The Projectionist (1971)

Rating:

USA. 1971.

Crew

Director/Screenplay/Producer – Harry Hurwitz, Photography (colour + some scenes b&w) – Victor Petrashevic, Music – Igo Kantor & Irma E. Levin. Production Company – Maglan Films

Cast

Chuck McCann (Chuck the Projectionist/Captain Flash), Rodney Dangerfield (Renaldi/The Bat), Ina Balin (The Girl), Jara Kohout (Candy Man/Scientist), Harry Hurwitz (Harry the Friendly Usher), Robert Staats (The Pitchman)


Plot

Chuck is a projectionist at a movie theatre in New York City. An avid movie fan, he is constantly daydreaming of movie scenarios where he is the superhero Captain Flash who is saving a girl and an aging scientist from the dastardly criminal The Bat who looks suspiciously like the theatre’s autocratic manager Renaldi.

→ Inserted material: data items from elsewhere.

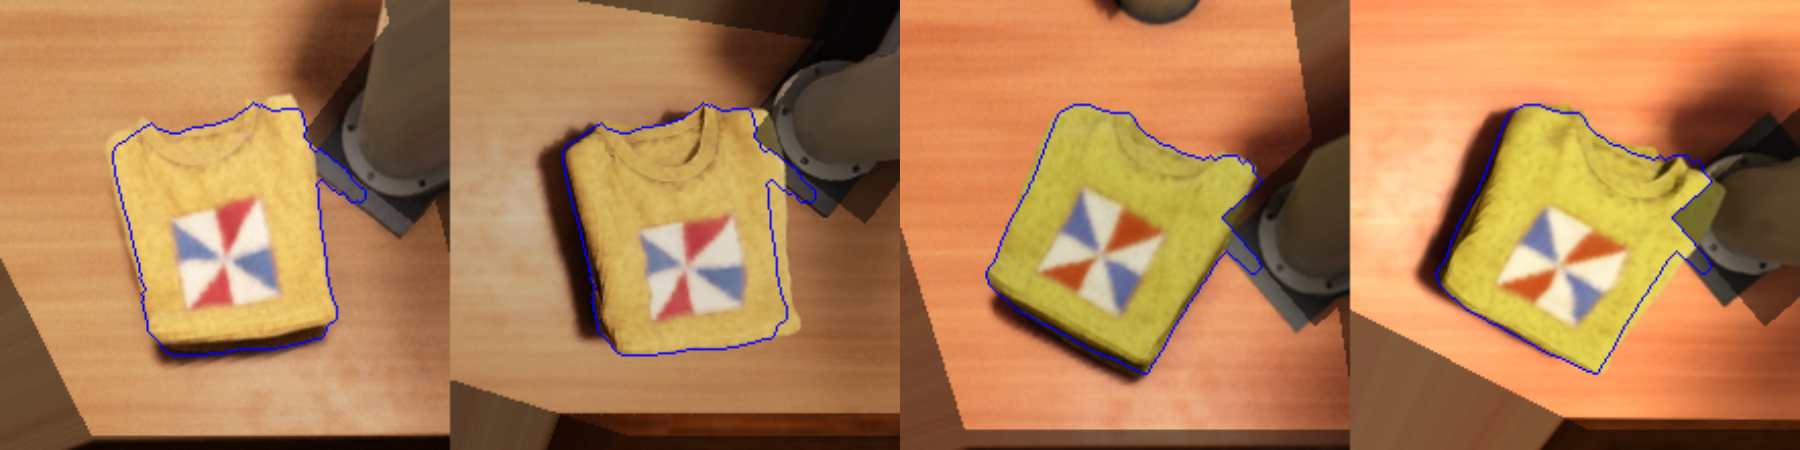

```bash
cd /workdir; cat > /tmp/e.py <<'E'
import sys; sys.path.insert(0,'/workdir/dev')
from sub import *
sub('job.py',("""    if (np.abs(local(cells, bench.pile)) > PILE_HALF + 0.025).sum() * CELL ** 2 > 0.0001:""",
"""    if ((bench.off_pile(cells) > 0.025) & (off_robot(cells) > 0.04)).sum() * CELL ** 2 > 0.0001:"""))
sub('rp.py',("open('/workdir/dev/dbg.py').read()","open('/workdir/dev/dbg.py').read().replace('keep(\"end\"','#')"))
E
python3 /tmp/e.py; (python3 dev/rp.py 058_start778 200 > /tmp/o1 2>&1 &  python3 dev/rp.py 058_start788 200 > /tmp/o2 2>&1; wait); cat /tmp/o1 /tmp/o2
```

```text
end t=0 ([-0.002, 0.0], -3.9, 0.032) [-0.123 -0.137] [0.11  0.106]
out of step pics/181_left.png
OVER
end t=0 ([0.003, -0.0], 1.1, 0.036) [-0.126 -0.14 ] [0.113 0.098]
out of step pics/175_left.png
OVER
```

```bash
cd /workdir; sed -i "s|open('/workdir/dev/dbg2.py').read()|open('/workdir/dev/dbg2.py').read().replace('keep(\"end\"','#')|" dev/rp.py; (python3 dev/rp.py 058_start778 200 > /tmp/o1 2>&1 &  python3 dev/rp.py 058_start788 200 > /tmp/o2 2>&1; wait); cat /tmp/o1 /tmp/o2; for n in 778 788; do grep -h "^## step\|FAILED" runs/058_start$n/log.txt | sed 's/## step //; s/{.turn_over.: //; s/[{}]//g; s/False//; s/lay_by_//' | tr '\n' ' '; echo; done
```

The Projectionist is a film that you feel should have been a cult effort. It isn’t but most of the people who speak of it say things to a similar effect. Part of the problem is that the film has never had wide exposure. It disappeared shortly after it came out, seemed to slip by any kind of release during the video era and belatedly turned up on dvd in 2002.

You could call The Projectionist a version of The Secret Life of Walter Mitty (1947) – wherein nobody Danny Kaye played out a fantasy life in daydreams – or maybe the much superior French-made Beauties of the Night (1952) – having been made for movie lovers. An actual remake of Walter Mitty has been announced since around the late 1990s, finally emerging with the disappointing Ben Stiller directed/starring The Secret Life of Walter Mitty (2013). Or perhaps even more so, a variant on the Buster Keaton classic Sherlock, Jr. (1924) wherein a milquetoast projectionist dreams himself into the story of the film. Partially The Projectionist falls into the trend for deflating superheroes that started around the late 1960s/early 70s after tv’s Batman (1966-8). Here much comedic emphasis is placed on the real-world awkwardness of the superhero – of seeing Captain Flash in baggy tights or his struggles to change into costume in a phone box.

Most of the scenes that take place in the movie fantasy consist of stock footage cannibalised from other films – throughout one was able to recognise clips from Charlie Chaplin’s His Prehistoric Past (1914), Flash Gordon’s Trip to Mars (1938), Citizen Kane (1941), Casablanca (1942), The Horn Blows at Midnight (1942), It Came from Beneath the Sea (1955), Earth Vs. the Flying Saucers (1956), as well as various others from werewolf and mad scientist films. The film’s climax is a madcap escapade where Captain Flash’s battle against the villain (Rodney Dangerfield) is represented by a bewildering blur of clips that mix together Casablanca, Flash Gordon’s Trip to Mars, Westerns and World War II combat films, even images of the Ku Klux Klan going into action. The wilful anachronisms and juxtapositions of eras make for some amusement. Director Harry Hurwitz’s triumph here though is managing to whip this madcap melange up into an exciting set-piece.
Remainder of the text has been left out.